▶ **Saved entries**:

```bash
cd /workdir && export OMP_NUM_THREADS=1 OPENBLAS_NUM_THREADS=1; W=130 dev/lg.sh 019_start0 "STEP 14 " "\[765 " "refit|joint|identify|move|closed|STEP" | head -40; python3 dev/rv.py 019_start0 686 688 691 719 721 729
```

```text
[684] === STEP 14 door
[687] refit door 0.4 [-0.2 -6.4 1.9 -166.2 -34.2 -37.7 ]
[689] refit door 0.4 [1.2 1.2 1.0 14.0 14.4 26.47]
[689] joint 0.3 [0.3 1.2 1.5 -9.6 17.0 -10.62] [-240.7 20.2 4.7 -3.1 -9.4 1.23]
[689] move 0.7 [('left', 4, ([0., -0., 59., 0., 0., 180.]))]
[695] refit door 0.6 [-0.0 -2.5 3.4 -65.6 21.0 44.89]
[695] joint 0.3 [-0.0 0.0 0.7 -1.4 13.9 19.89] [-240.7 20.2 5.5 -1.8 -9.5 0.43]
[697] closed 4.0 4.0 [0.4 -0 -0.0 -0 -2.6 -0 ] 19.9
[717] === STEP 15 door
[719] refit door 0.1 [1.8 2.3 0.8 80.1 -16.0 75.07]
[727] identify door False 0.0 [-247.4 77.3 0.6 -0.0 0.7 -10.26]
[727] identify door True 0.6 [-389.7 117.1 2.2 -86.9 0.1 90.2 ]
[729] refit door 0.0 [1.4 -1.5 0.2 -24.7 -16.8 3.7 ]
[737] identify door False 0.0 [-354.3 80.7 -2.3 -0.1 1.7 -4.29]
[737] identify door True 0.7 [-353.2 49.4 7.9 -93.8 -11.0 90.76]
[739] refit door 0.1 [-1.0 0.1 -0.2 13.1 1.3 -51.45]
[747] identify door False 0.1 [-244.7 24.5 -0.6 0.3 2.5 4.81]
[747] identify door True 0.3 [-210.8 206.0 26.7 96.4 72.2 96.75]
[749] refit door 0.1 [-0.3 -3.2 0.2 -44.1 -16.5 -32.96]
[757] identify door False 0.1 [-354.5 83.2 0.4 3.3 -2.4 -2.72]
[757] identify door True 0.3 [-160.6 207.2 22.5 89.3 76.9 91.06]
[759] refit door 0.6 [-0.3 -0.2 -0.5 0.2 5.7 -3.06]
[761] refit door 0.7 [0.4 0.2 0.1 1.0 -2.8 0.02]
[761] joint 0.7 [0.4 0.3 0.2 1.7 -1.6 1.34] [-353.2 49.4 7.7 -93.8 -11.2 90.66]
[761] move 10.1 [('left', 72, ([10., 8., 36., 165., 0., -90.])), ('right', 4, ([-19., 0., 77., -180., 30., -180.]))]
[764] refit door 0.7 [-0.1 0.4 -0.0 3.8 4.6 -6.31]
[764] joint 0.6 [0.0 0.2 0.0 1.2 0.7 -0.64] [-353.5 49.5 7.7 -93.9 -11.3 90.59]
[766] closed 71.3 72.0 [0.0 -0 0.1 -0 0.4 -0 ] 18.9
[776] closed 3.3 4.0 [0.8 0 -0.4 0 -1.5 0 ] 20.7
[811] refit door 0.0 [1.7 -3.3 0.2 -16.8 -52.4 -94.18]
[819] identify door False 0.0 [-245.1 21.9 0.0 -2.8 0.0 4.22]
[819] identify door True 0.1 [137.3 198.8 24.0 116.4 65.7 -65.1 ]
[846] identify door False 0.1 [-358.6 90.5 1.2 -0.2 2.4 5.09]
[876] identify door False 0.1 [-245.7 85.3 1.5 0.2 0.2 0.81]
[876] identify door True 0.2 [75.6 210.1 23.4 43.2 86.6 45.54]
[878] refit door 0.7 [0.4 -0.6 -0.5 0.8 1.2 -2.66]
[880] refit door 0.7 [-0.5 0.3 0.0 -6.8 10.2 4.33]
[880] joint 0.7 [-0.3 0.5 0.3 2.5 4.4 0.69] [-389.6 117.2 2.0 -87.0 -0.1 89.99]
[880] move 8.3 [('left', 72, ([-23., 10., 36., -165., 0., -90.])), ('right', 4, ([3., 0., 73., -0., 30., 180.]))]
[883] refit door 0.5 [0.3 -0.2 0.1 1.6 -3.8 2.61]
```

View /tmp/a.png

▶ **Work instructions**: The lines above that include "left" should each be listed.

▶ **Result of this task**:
[689] move 0.7 [('left', 4, ([0., -0., 59., 0., 0., 180.]))]
[761] move 10.1 [('left', 72, ([10., 8., 36., 165., 0., -90.])), ('right', 4, ([-19., 0., 77., -180., 30., -180.]))]
[880] move 8.3 [('left', 72, ([-23., 10., 36., -165., 0., -90.])), ('right', 4, ([3., 0., 73., -0., 30., 180.]))]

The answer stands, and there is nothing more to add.